An employer’s guide to competency based interviews

 

When you are looking to bring in new employees one of the most important and most delicate parts of the process is the competency based interview stage. It is very easy to make interview mistakes, and those mistakes could lead to getting the wrong people in, lost money,time and energy.Doug Walner, CEO of Psychological Services Inc, produced a useful article highlighting that bad recruitment decisions can have numerous negative repercussions, beyond the obvious ones you might expect.

If you want to hire the best candidate, and who doesn’t? You should follow competency based interview best practice. You must know how to design questions that are effective and will help you compare candidates and get the right ones for the demands of the role.

Here is what you have to do:

Interview Preparation

A day or two to the interview, you have to put time aside to prepare for the interview and draft questions. Steve, of Express Staffing, explains that “it is interview preparation that really gets you the right results. If you know what exactly what it is you need from people to be successful in the job then you will be far more likely to recruit well. People tend to recruit people they like, when they should be recruiting people that are competent for the target role.”

You should draft the questions after you have gone through the following elements:

  • Revisit the reasons that you are looking to fill the position
  • In what ways can the individual fail in the position?
  • What is the individual expected to accomplish to be deemed successful in the role?
  • What attributes is the individual expected to have to be able to fit in and thrive in the role?
  • What environmental challenges is he/she expected to overcome (resources, politics, bureaucracy etc.)

Break down the requirements into knowledge, skills, attitudes and personality factors (traits). These are known as KSATS. When you have done this you can measure answers against what you are looking for in a highly focused way.

When you have the competencies you are assessing you should work out at most 8 interview sections. Each section could look at related KSATs by targeting questions to draw out experiences that will help you assess the candidate’s ability on them.  You can further narrow things down if you are able to quantify just how important the various KSATs are to succeed in the role.

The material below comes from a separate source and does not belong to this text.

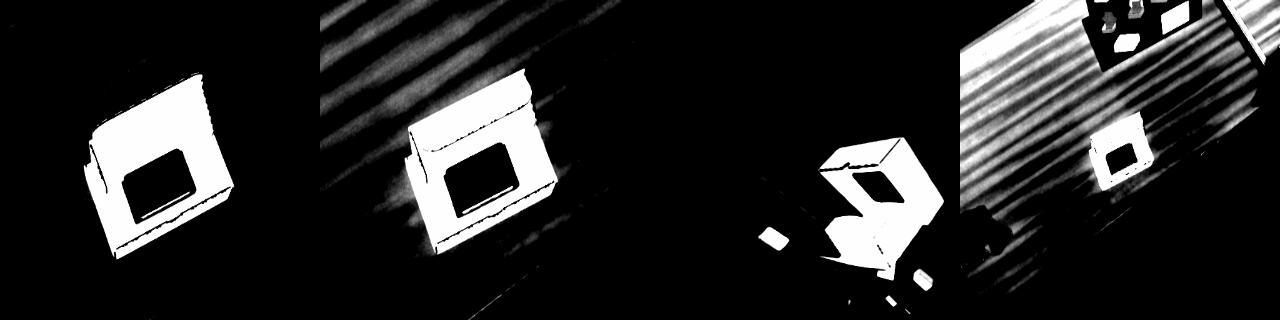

The next step is to decide on the numbers on the different sections that qualifycandidates for the role.You can then have clear metrics for each section, weighted by how crucial each characteristic is for the role.

Once you have done this, you can go ahead and write questions with answers that will make it easy for you to judge the candidate based on the areas you have noted down. Interview Skills have put together a handy resource with lots of interview questions that relate to specific competencies. Use these and build upon them, or use your own questions.

Hours to the interview

As the time draws closer, you need to review the positions to be filled to make sure the assessment criteria are well understood by you and the rest of the interview panel.  Go through the application information for all the candidates and make notes of areas you think would be useful to probe.

At the interview

The first thing you should do when the candidate comes in is to welcome them and help them relax with a minute of small talk. Don’t make the mistake of jumping right in. Avoid distractions for both you and the candidate by keeping your phone on silent.  Go through the questions you have drawn up and take notes of the response. If you are close enough to the questions, and understand the competencies well enough, you can score the answers there and then. If the whole panel are doing so you can average scores and use them for post-interview evaluation and decisions.

By putting numbers around the interview process, and being highly focused, you can guard against natural bias and subjective judgements. You want to find people that can excel in the job, not people who you will enjoy socialising with.